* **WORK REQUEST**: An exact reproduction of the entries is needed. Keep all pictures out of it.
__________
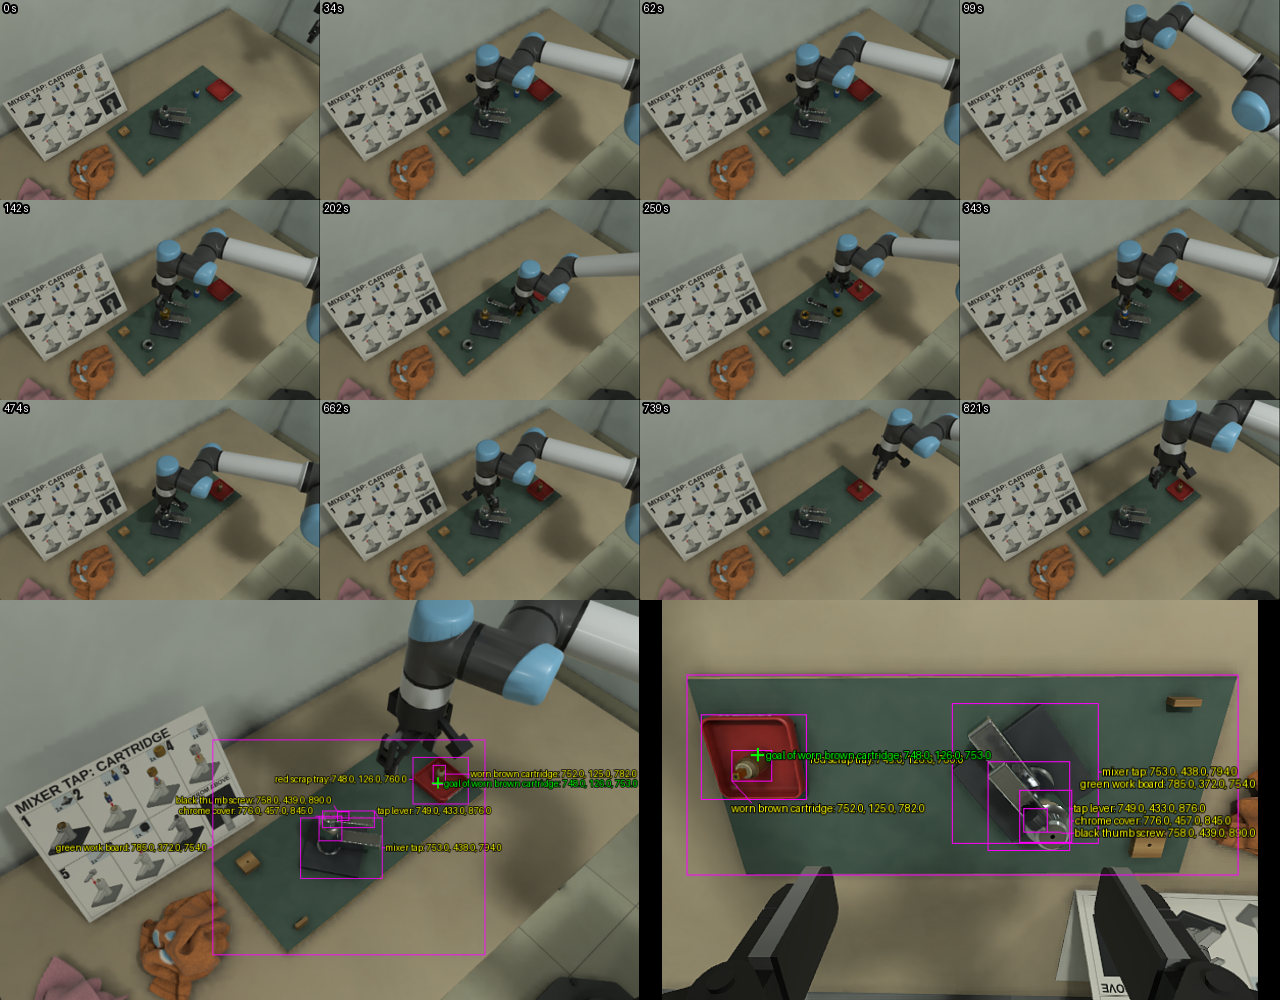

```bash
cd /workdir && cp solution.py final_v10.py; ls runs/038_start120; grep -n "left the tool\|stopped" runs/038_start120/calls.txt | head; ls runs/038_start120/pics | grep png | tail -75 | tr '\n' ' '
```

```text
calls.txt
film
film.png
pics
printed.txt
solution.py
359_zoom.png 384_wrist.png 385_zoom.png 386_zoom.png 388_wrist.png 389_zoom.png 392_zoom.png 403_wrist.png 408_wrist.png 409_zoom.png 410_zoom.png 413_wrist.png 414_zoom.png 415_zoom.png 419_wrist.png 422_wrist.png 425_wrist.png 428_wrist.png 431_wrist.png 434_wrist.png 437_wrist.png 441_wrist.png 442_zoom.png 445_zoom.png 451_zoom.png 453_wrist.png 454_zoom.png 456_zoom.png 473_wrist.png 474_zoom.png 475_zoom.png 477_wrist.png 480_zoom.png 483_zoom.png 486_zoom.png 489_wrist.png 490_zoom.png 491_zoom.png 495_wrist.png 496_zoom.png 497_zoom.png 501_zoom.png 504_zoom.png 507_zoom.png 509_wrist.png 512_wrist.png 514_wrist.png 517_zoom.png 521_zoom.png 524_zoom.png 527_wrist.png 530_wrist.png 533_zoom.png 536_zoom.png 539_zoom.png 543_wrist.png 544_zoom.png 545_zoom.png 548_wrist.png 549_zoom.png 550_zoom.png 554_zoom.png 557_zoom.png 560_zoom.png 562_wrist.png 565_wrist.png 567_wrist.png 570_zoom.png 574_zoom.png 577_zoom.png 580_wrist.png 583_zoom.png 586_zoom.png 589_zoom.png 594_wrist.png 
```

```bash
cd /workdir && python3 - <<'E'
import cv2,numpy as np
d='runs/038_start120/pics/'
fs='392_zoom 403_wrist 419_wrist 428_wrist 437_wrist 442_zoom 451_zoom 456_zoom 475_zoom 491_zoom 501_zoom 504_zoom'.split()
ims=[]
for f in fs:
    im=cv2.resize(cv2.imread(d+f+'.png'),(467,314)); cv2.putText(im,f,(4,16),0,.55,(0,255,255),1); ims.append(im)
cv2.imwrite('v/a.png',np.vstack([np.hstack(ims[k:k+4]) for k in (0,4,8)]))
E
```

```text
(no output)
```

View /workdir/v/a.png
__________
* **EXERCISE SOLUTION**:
```bash
cd /workdir && cp solution.py final_v10.py; ls runs/038_start120; grep -n "left the tool\|stopped" runs/038_start120/calls.txt | head; ls runs/038_start120/pics | grep png | tail -75 | tr '\n' ' '
```

```text
calls.txt
film
film.png
pics
printed.txt
solution.py
359_zoom.png 384_wrist.png 385_zoom.png 386_zoom.png 388_wrist.png 389_zoom.png 392_zoom.png 403_wrist.png 408_wrist.png 409_zoom.png 410_zoom.png 413_wrist.png 414_zoom.png 415_zoom.png 419_wrist.png 422_wrist.png 425_wrist.png 428_wrist.png 431_wrist.png 434_wrist.png 437_wrist.png 441_wrist.png 442_zoom.png 445_zoom.png 451_zoom.png 453_wrist.png 454_zoom.png 456_zoom.png 473_wrist.png 474_zoom.png 475_zoom.png 477_wrist.png 480_zoom.png 483_zoom.png 486_zoom.png 489_wrist.png 490_zoom.png 491_zoom.png 495_wrist.png 496_zoom.png 497_zoom.png 501_zoom.png 504_zoom.png 507_zoom.png 509_wrist.png 512_wrist.png 514_wrist.png 517_zoom.png 521_zoom.png 524_zoom.png 527_wrist.png 530_wrist.png 533_zoom.png 536_zoom.png 539_zoom.png 543_wrist.png 544_zoom.png 545_zoom.png 548_wrist.png 549_zoom.png 550_zoom.png 554_zoom.png 557_zoom.png 560_zoom.png 562_wrist.png 565_wrist.png 567_wrist.png 570_zoom.png 574_zoom.png 577_zoom.png 580_wrist.png 583_zoom.png 586_zoom.png 589_zoom.png 594_wrist.png 
```

```bash
cd /workdir && python3 - <<'E'
import cv2,numpy as np
d='runs/038_start120/pics/'
fs='392_zoom 403_wrist 419_wrist 428_wrist 437_wrist 442_zoom 451_zoom 456_zoom 475_zoom 491_zoom 501_zoom 504_zoom'.split()
ims=[]
for f in fs:
    im=cv2.resize(cv2.imread(d+f+'.png'),(467,314)); cv2.putText(im,f,(4,16),0,.55,(0,255,255),1); ims.append(im)
cv2.imwrite('v/a.png',np.vstack([np.hstack(ims[k:k+4]) for k in (0,4,8)]))
E
```

```text
(no output)
```

View /workdir/v/a.png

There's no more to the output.